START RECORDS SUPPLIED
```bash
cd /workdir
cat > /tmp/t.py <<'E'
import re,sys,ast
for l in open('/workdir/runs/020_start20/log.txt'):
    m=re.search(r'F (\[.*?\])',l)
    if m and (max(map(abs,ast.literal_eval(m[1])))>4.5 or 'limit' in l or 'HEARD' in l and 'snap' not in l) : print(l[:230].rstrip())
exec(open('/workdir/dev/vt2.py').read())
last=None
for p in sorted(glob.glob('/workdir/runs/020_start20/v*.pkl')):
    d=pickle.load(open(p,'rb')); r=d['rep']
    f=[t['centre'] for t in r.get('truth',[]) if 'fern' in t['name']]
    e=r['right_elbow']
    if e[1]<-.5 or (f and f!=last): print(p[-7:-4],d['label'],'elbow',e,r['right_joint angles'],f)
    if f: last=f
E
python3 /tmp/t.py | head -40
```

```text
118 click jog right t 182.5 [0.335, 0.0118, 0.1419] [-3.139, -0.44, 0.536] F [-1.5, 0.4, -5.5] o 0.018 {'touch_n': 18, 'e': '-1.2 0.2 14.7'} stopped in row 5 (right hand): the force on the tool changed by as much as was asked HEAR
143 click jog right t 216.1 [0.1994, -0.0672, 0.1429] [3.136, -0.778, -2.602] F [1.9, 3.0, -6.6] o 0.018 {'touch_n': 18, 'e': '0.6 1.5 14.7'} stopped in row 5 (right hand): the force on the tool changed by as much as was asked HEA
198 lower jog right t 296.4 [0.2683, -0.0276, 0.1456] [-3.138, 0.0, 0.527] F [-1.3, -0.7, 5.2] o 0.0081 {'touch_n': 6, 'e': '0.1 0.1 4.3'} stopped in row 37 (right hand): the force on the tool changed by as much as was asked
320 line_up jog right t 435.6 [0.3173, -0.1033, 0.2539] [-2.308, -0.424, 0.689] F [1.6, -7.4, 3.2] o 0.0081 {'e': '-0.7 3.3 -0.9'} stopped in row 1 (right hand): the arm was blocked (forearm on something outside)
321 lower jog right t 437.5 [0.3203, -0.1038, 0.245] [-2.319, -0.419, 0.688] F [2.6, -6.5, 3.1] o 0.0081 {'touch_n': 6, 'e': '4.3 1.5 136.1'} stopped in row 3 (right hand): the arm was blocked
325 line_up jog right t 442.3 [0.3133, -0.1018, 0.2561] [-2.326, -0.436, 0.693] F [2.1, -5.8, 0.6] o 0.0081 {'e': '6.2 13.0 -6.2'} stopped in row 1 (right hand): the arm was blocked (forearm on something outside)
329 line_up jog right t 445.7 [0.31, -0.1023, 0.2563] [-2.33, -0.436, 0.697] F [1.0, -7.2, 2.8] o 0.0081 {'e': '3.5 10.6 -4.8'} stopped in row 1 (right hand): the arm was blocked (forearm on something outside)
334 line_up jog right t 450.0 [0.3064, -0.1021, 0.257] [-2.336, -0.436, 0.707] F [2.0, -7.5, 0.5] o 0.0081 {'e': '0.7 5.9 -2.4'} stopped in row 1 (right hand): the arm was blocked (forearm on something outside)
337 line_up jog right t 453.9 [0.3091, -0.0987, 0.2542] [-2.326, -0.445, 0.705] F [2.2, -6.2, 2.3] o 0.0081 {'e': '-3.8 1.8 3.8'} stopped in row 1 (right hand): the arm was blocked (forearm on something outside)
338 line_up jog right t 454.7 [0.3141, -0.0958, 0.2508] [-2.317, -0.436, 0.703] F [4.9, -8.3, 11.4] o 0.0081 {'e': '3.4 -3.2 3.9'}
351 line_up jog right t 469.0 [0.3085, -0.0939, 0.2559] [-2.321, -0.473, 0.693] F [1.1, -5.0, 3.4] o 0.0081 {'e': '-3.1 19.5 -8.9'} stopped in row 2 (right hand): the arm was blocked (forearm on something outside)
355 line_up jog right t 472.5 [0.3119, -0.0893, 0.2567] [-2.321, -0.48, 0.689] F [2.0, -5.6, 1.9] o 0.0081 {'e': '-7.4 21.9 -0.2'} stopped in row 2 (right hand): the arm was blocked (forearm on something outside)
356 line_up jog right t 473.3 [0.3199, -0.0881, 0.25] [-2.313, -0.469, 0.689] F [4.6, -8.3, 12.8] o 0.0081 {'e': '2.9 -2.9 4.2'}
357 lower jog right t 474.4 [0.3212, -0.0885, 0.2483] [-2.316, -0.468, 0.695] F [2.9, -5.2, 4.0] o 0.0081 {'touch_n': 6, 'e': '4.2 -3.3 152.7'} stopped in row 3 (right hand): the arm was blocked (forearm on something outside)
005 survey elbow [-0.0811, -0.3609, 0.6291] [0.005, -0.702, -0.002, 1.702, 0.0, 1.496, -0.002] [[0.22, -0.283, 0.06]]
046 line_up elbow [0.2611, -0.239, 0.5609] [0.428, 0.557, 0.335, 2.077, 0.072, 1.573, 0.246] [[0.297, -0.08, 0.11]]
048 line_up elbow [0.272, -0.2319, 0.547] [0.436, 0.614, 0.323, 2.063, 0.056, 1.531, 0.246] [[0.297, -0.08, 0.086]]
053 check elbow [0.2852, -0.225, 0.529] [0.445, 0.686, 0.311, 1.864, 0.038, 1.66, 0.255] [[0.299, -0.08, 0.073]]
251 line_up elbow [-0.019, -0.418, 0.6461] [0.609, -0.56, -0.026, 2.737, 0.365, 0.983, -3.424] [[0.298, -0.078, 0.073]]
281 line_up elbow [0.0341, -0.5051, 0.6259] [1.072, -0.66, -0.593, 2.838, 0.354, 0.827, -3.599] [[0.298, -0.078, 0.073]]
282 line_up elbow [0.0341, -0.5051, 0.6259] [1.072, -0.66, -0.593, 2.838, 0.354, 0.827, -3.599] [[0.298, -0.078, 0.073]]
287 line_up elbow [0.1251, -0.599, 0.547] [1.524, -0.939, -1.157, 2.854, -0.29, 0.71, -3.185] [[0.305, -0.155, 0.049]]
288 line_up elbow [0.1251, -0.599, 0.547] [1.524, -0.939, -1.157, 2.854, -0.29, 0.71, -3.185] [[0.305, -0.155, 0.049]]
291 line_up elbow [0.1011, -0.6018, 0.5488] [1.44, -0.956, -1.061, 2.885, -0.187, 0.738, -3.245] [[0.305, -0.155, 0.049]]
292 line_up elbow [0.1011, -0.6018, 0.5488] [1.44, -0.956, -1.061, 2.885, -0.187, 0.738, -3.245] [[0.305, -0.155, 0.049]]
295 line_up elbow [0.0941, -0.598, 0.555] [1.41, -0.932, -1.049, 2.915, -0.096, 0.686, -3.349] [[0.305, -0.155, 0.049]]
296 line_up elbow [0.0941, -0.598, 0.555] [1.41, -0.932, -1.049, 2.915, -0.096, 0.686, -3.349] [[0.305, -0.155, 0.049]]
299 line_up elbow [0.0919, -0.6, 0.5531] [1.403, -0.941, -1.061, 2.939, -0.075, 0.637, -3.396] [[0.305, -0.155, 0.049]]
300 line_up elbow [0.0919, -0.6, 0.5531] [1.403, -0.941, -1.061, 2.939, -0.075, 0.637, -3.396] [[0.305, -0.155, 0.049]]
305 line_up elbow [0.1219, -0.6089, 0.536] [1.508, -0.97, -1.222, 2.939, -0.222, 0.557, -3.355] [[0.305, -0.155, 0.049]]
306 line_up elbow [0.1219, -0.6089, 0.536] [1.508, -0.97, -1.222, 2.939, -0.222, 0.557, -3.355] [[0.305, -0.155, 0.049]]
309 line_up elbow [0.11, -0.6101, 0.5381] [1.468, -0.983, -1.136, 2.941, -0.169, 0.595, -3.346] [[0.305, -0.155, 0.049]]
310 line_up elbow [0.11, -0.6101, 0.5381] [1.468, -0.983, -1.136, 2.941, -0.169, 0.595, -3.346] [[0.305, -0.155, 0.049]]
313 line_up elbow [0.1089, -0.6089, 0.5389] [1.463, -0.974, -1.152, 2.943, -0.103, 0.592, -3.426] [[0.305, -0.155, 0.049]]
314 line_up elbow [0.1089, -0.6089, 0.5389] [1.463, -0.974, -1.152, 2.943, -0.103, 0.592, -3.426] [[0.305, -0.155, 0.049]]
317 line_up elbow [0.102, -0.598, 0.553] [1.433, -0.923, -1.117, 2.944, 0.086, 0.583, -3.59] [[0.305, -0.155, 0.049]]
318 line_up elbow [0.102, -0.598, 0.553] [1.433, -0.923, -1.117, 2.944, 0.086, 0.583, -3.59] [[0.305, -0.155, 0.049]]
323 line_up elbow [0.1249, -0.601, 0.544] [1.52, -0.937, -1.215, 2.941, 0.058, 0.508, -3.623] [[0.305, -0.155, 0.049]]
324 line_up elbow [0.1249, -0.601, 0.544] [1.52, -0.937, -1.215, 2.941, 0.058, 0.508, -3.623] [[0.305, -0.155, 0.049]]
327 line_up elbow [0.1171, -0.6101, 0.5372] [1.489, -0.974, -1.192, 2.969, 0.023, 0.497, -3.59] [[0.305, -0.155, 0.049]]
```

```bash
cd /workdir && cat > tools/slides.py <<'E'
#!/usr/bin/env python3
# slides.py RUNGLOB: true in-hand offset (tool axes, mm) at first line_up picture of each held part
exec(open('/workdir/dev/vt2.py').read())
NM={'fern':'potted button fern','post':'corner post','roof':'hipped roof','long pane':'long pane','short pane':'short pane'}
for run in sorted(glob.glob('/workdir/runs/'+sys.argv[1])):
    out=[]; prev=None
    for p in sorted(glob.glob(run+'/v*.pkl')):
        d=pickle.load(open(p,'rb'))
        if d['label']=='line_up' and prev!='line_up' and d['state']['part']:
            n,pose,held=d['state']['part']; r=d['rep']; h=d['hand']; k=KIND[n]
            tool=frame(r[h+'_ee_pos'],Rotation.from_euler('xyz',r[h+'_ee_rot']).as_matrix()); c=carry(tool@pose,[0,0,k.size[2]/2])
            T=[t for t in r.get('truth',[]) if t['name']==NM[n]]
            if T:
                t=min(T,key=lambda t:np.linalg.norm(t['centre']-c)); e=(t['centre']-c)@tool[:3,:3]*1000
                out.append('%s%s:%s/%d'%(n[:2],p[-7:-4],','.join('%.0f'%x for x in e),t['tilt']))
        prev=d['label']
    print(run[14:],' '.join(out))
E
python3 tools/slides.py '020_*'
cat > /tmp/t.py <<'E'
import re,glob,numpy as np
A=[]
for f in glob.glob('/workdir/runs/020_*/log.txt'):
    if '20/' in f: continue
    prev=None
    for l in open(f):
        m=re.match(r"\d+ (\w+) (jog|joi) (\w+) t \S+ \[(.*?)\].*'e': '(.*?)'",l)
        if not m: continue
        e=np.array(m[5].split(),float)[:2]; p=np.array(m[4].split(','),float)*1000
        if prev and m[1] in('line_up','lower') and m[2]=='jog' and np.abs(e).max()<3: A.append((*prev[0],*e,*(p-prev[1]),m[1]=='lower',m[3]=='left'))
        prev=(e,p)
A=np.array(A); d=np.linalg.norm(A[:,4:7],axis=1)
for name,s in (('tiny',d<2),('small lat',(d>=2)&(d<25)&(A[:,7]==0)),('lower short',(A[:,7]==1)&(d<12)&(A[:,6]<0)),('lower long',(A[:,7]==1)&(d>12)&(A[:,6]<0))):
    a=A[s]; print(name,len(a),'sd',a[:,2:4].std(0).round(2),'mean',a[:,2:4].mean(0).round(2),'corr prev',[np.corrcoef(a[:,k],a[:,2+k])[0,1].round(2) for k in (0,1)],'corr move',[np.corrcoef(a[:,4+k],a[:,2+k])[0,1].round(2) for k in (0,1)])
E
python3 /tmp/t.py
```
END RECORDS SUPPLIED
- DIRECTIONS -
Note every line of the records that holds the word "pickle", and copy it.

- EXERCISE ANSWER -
    d=pickle.load(open(p,'rb')); r=d['rep']
        d=pickle.load(open(p,'rb'))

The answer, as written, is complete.